(M)ein Tag ohne Internet

Das Internet begleitet uns immer mehr auf Schritt und Tritt. Ob es auch ohne geht, zeigt dieser Selbstversuch.

von Kiro

Unsanft reißt mich der Wecker aus dem Schlaf. Es ist sieben Uhr am Montagmorgen. Schwerfällig quäle ich mich aus dem Bett. Wie gewöhnlich bewältige ich die 2 Meter quer durch mein Zimmer in schlaftrunkenem Zustand und lasse mich in meinen Schreibtischstuhl fallen. Ich brauche ein paar Sekunden, um meine Sinne zusammen zu bekommen, und schalte den Computermonitor ein. Routiniert öffne ich den Browser und erwische mich dabei, wie ich Spiegel-Online einen Besuch abstatten will. Erschrocken schrecke ich zurück – schließlich ist heute mein Selbstversuchstag ohne Internet.
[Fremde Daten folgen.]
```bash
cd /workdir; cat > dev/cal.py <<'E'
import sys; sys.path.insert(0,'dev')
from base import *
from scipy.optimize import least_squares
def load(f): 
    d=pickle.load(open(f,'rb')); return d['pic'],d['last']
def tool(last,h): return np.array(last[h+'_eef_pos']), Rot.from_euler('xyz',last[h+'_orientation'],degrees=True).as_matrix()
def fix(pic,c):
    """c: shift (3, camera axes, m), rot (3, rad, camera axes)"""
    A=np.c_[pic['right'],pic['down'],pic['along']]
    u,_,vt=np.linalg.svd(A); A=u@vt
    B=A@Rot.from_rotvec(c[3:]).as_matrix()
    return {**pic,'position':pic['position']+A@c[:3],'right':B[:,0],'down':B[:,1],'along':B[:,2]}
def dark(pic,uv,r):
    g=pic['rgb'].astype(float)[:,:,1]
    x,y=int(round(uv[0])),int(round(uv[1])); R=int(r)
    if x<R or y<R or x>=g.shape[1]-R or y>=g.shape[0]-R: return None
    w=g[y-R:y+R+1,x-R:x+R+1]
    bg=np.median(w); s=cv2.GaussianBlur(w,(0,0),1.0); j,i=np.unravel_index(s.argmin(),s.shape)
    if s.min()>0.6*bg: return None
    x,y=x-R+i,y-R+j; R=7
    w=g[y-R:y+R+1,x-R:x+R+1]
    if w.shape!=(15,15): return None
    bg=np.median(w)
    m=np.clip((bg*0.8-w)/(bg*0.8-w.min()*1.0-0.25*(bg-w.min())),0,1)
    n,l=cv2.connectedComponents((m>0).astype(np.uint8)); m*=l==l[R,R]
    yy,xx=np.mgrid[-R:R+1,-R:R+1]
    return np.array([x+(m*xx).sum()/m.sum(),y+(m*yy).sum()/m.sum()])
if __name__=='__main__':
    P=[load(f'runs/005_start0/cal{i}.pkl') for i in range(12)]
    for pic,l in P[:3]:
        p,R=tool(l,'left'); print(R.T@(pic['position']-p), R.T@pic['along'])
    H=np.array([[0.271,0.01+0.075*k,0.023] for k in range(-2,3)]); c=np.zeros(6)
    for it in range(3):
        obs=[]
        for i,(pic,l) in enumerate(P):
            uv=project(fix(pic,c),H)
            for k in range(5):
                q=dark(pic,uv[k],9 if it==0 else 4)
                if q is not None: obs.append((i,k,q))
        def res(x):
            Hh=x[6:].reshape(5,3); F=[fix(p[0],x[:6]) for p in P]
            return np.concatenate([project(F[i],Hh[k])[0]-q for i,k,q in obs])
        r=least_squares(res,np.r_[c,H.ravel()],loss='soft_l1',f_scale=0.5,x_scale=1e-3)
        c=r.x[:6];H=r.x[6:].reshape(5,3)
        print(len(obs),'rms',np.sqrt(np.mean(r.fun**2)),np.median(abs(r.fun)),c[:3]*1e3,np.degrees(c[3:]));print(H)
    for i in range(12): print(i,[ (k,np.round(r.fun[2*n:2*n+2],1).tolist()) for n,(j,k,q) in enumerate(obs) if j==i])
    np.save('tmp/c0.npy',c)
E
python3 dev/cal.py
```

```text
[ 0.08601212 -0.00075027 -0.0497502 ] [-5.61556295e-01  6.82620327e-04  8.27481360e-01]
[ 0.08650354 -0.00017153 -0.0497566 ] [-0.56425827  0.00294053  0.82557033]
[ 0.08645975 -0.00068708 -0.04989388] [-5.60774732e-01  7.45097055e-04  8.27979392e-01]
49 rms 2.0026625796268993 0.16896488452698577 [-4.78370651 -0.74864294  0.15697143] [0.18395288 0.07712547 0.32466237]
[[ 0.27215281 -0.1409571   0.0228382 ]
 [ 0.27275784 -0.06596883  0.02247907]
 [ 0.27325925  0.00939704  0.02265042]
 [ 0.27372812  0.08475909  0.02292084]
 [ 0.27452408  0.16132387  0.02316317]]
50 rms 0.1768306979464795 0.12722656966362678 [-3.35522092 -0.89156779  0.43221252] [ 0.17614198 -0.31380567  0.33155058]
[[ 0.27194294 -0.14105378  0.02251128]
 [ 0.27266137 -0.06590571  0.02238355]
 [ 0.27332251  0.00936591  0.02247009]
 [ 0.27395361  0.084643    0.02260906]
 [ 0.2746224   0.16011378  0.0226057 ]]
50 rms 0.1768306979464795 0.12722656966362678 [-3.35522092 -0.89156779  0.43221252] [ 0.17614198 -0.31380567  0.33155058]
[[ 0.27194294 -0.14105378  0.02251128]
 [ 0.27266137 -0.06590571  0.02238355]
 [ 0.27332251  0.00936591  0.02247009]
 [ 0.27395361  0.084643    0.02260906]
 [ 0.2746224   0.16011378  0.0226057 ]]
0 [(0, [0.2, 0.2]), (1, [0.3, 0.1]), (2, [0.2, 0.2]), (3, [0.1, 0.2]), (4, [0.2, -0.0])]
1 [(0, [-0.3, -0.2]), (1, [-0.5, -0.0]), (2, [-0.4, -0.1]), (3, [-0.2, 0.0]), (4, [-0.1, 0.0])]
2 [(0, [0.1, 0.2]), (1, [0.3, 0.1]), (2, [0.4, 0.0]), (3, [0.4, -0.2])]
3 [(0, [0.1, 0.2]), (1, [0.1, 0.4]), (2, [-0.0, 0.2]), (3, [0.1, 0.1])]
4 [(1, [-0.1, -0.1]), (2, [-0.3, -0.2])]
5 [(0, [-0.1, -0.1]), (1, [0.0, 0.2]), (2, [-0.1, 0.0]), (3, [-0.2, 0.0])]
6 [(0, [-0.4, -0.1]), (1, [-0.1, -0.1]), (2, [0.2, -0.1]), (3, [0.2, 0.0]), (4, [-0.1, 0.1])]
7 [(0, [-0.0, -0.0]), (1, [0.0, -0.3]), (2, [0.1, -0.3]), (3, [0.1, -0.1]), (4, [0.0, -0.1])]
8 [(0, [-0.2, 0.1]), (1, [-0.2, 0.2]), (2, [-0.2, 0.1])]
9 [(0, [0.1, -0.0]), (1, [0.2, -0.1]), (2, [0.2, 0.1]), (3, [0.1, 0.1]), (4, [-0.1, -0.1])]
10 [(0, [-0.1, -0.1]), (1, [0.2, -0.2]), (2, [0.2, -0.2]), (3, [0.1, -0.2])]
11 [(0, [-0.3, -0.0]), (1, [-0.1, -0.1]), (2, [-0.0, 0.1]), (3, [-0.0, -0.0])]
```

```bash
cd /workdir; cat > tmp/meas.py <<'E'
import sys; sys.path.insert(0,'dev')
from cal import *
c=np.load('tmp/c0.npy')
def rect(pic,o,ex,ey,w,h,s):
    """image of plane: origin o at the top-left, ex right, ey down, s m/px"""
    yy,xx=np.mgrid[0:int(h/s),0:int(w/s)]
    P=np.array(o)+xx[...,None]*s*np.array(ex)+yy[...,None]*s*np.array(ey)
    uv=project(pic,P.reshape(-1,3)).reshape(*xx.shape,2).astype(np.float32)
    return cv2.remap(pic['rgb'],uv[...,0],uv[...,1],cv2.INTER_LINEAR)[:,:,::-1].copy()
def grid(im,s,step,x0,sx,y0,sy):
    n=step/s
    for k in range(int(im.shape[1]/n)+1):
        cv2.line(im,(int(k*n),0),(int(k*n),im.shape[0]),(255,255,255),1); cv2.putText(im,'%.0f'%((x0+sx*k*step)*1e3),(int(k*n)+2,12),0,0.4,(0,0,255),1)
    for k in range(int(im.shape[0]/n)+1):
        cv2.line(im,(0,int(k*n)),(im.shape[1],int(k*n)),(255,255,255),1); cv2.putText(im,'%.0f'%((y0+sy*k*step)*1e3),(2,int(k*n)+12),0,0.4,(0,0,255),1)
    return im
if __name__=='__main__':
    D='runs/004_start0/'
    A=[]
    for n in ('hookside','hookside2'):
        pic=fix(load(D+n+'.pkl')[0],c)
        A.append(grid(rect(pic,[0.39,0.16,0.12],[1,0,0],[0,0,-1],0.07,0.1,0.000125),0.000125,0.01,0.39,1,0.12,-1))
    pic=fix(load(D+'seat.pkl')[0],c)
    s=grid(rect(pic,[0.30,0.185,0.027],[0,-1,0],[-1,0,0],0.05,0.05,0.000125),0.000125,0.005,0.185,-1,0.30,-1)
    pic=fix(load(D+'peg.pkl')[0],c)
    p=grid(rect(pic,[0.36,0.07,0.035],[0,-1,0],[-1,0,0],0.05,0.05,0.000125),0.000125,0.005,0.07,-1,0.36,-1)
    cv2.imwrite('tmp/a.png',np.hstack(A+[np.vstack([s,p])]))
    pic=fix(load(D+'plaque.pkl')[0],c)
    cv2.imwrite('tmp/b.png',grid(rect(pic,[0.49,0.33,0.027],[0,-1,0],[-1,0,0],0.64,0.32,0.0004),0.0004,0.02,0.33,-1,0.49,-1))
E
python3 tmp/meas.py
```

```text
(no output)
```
Ein Morgen ohne die neuesten Nachrichten

Ich schlurfe unter die Dusche. Während die letzten Schlafreste meinen Körper verlassen, beschleicht mich zugleich ein unangenehmes Gefühl. Ich fühle mich – uninformiert. Ohne meinen allmorgendlichen News-Surf fehlt mir einfach etwas. Was, wenn nun über Nacht etwas Spannendes passiert ist und ich absolut Nichts mitbekommen habe? Was, wenn ich eine weltbewegende Nachricht verpasst habe? Mühsam vertreibe ich den unangenehmen Gedanken und zwinge mich zum Frühstück. Zum Glück hat meine Mutter eine lange Einkaufsliste vorbereitet, mit welcher ich mich von meinem schwerwiegenden Desinformationsproblem ablenken kann. Auf der Fahrt zum örtlichen Discounter trifft mich das ungewohnte Gefühl jedoch erneut mit voller Wucht. Ich fühle mich richtig „abgekapselt“. Ich beginne über Alternativen nachzudenken – na also. iPod aus und Radio an – so bekomme ich meine Neuigkeiten auch ohne Internet. Ganz wie „damals“. Ein Problem gelöst. Ich erledige den Einkauf und fahre ins Sportzentrum.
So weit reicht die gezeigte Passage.